The face had been battered even before she went out that airlock, and weeks drifting in hard vacuum had not been kind; the skin was flaked and torn, the flesh dehydrated and shrunken, bone protruding here and there. Markham looked at the pink thing for a moment, just to get away from that hideous visage, and then wished he hadn’t.

The pink thing was the shrivelled remains of a finger, one that was very clearly not attached to a hand.

“She landed a bit hard,” the spaceman remarked. “Three fingers snapped right off and bounced around a bit-things get brittle when they’ve been out there in the cold for awhile.”

Markham swallowed bile.

“We got lucky,” the spaceman added. “Never had one land with the face on the viewport like that before. Makes it a lot easier to get a look at her. So, that the right one?”

“Good God,” Markham said, “you expect me to tell from that?”

The spaceman shrugged, and the little light wavered, sending eerie shadows dancing across the dead woman’s face. “She’s the only woman we found,” he said. “We’ve got dead men in two of the other bins, five of them in all, a couple in Emerald Princess crew uniform, so we’re pretty sure it’s the right bunch, and she was the only woman.”

Markham stared up at the corpse. Then he shook his head.

“It’s probably her,” he said. “I was hoping I’d be able to tell from the descriptions I got, but I hadn’t realized…well, I didn’t account for her condition. We’ll need to get Captain Cahn’s men to identify her-they knew her when she was alive.”

“Should’ve sent one with us,” the spaceman said. “I’d hate to make another trip when we could’ve done it in one.”

“I didn’t think of it,” Markham said. “I can’t think of everything.” He shuddered, all enthusiasm gone. “Let’s get the hell out of here.”

“After you,” the spaceman said sardonically, and Markham began working his way back out of the observation tube.

Chapter Sixteen

Best settled onto a patch of relatively dry ground and read the inscription on the little packet that the messenger had handed him. The code, still legible despite the smearing, was correct-and really, there could be little doubt that the orders were genuine, under the circumstances.

Not that he was in any hurry to read them; they’d probably mean trouble, and he’d found berry-picking to be fairly pleasant, low-stress work. It would have gotten intolerably dull eventually, but Best thought he could have handled a few more days of boredom.

“We didn’t have any trouble,” Poole said. “I just told anyone who asked that I was taking a man in purple to see Pelbrun.” Best nodded in understanding, but the messenger looked puzzled; Poole explained, “They’d all heard about this proclamation he’d issued, that he wanted all the wizards and all the strangers in purple, and nobody was about to interfere with anyone following the Brown Magician’s orders. A couple of centuries of Shadow’s rule here gave the locals a healthy respect for authority, and this Pelbrun is the man who killed Shadow.
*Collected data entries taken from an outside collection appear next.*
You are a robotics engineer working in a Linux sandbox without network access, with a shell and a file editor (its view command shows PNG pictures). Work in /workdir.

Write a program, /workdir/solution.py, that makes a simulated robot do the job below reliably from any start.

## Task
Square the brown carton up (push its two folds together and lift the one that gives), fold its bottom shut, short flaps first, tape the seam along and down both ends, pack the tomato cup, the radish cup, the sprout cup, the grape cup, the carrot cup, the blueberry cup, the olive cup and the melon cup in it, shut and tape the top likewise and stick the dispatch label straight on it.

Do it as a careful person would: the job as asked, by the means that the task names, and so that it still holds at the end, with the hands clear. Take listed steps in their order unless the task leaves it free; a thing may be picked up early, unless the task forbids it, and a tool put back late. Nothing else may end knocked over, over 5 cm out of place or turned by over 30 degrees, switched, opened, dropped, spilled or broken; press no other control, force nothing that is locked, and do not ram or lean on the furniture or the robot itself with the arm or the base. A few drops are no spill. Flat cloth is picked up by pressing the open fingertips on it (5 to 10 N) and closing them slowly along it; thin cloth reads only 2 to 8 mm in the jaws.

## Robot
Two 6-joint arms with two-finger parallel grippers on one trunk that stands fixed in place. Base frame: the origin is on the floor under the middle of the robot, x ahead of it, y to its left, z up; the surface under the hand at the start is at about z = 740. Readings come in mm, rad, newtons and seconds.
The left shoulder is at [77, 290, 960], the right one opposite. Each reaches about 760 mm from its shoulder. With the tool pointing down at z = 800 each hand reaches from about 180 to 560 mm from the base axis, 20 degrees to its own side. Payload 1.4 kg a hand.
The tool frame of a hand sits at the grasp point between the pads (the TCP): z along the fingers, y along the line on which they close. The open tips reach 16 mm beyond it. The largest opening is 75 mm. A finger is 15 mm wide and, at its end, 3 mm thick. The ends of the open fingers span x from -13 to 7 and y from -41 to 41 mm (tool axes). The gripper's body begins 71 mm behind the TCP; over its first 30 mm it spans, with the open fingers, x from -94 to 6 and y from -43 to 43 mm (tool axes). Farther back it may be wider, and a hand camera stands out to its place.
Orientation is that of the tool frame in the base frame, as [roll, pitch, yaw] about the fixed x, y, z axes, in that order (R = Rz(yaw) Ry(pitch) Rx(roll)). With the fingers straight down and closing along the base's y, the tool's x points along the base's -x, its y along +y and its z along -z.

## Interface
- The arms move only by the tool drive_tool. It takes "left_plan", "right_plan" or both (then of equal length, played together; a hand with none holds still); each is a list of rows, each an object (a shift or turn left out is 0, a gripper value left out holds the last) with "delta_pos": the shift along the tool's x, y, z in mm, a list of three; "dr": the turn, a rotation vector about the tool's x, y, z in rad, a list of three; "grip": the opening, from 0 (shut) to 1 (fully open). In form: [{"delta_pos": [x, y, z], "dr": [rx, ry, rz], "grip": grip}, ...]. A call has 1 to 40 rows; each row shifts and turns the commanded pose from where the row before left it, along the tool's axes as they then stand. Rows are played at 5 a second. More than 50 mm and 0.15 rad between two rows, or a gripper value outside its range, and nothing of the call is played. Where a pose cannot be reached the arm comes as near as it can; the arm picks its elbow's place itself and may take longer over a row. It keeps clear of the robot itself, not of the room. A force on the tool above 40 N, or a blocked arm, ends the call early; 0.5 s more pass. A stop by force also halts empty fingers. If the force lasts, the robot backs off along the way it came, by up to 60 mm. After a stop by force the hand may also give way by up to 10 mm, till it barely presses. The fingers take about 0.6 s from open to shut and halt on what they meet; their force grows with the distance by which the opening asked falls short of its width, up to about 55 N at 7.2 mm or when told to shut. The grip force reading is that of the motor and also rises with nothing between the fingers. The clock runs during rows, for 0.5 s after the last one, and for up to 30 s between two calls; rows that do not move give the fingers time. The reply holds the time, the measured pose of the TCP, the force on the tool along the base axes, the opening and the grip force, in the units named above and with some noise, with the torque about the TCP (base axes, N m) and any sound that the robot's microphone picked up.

You’re on his business, you’re safe.”

“Oh,” the messenger said, comprehension dawning. “So that’s why people fed us, even when we couldn’t pay, but wouldn’t talk to us? They were scared?”

Poole nodded. “You’ve got it exactly.”

“Someone could run a pretty nice little scam that way,” Begley remarked.

“You’d need an Imperial uniform,” Best remarked, as he reluctantly tugged at the seal on the envelope. “Not that easy to come by around here. And you’d have to be careful never to be seen heading away from the fortress.”

“The direction isn’t a big problem,” Begley argued. “You could always double back cross-country. And how many of the natives know what a real Imperial uniform looks like?”

“Good point,” Best conceded. The wax broke, and he opened the flap.

Before taking the folded paper out he looked up at the others. “Sit down, all of you,” he said. “You make me nervous, standing around like that.”

“I should be getting back…” the messenger muttered uneasily, glancing out across Shadowmarsh. He had obviously picked up a few stories about the place during his nine-day hike down from Sunderland-even if the natives wouldn’t talk to him, Best was sure Poole had had a few things to say.

“Without waiting to see if I have a reply, or a report?” Best said mildly. “I don’t think they’d like that back at Base One.”